ウヴァーロヴァを囲んで、ナタリヤ・マランディナ、ニーナ・スペランスカヤが花びらのように舞ってくれているが、スペランスカヤはいかんせんちょっと大きすぎ。バレエも大味である。足音も大きい。ちょっと興ざめであるが、他のメンバーの踊りに緊張感が溢れている。
ウヴァーロフも妖精の中に入って何の違和感もない。柔らかで美しい肢体の動きを見せてくれた。
美しい。このバレエは何度見ても美しい。
ショパンの音楽にぴったりの至福の時であった。
2000年2月26日(土)
指揮:P.E.クリニチェフ
演出:ミハイル・ラヴロフスキー
舞台:N.Iu.シャロノフ、S.A.シュマリノフ
衣装:O.D.チェルバッジ
音楽はおなじみのアイネ・クライネ・ナハト・ムジークやトルコ行進曲など、モーツァルトの有名な曲を使っている。
柔らかな旋律。衒いのない演奏が私達を包み込む。
カザノヴァは有名なディレッタントでその生涯の愛を描いたものである。本当の姿を隠した人生の仮面舞踏会というのが、カザノヴァのファンタジーという意味。
カザノヴァ扮するメドベーデェフはバネのある、豊かな表現力を持つダンサー、色々な才能の持つカザノヴァを演ずるにはふさわしい。
そのカザノヴァの愛をひとえに受けるのが、カプツォーヴァ演ずる心の貴婦人である。
わがままで気位の高くそれでいて子悪魔的な魅力を持つこの貴婦人にカザノヴァは翻弄される。

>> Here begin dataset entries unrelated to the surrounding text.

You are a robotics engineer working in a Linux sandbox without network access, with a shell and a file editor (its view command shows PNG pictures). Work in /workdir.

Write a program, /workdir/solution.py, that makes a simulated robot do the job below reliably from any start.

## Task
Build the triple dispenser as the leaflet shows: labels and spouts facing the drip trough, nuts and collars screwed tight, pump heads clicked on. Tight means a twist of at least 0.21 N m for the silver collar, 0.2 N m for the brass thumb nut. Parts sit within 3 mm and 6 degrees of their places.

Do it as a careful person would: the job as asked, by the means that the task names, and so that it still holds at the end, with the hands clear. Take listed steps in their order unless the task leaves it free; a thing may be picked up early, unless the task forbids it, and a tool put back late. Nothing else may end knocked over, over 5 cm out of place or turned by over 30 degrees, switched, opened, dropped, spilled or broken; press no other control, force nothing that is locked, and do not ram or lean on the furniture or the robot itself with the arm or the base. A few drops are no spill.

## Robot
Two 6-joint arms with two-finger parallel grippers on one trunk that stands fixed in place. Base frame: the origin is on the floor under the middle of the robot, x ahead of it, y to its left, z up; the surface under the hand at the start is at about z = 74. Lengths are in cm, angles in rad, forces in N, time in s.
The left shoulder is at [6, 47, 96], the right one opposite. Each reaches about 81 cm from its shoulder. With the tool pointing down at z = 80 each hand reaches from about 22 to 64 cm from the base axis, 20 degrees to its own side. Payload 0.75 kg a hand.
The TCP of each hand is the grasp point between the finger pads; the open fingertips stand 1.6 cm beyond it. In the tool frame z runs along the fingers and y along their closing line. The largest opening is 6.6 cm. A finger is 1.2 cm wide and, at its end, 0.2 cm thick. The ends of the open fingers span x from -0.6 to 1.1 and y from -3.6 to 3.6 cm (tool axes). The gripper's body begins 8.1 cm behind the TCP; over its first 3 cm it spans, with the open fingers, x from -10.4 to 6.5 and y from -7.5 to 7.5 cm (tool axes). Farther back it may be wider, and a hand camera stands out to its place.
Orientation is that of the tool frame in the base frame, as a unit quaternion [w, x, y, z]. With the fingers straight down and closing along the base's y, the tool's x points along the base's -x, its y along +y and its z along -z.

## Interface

カプツォーヴァはコケティッシュにそれを上手く演じている。
思わず、可愛い!と、うなってしまう。
あの可愛らしさは踊りとその容姿、そして彼女のもつ雰囲気から醸し出されるものかもしれない。とにかく真面目になったかと思うと、カザノヴァの鼻を明かしたり・・・。
なかなかやるものである。
道化のユーディンのジャンプがとても立派であるが、拍手が少ない。どうしてなのかなぁ。演出に問題があるのかもしれない。
全般的に言うと、演出に盛り上がりが欠けるような気がする。
なかなかいい踊りを見せてもらっているのにもかかわらず、印象がそれほど深くない。
美しさもあるし、道化などが出て来て、面白さもその技巧の豊かさもあるのに、話の筋全体の中でこれぞという場面に出遭わなかった。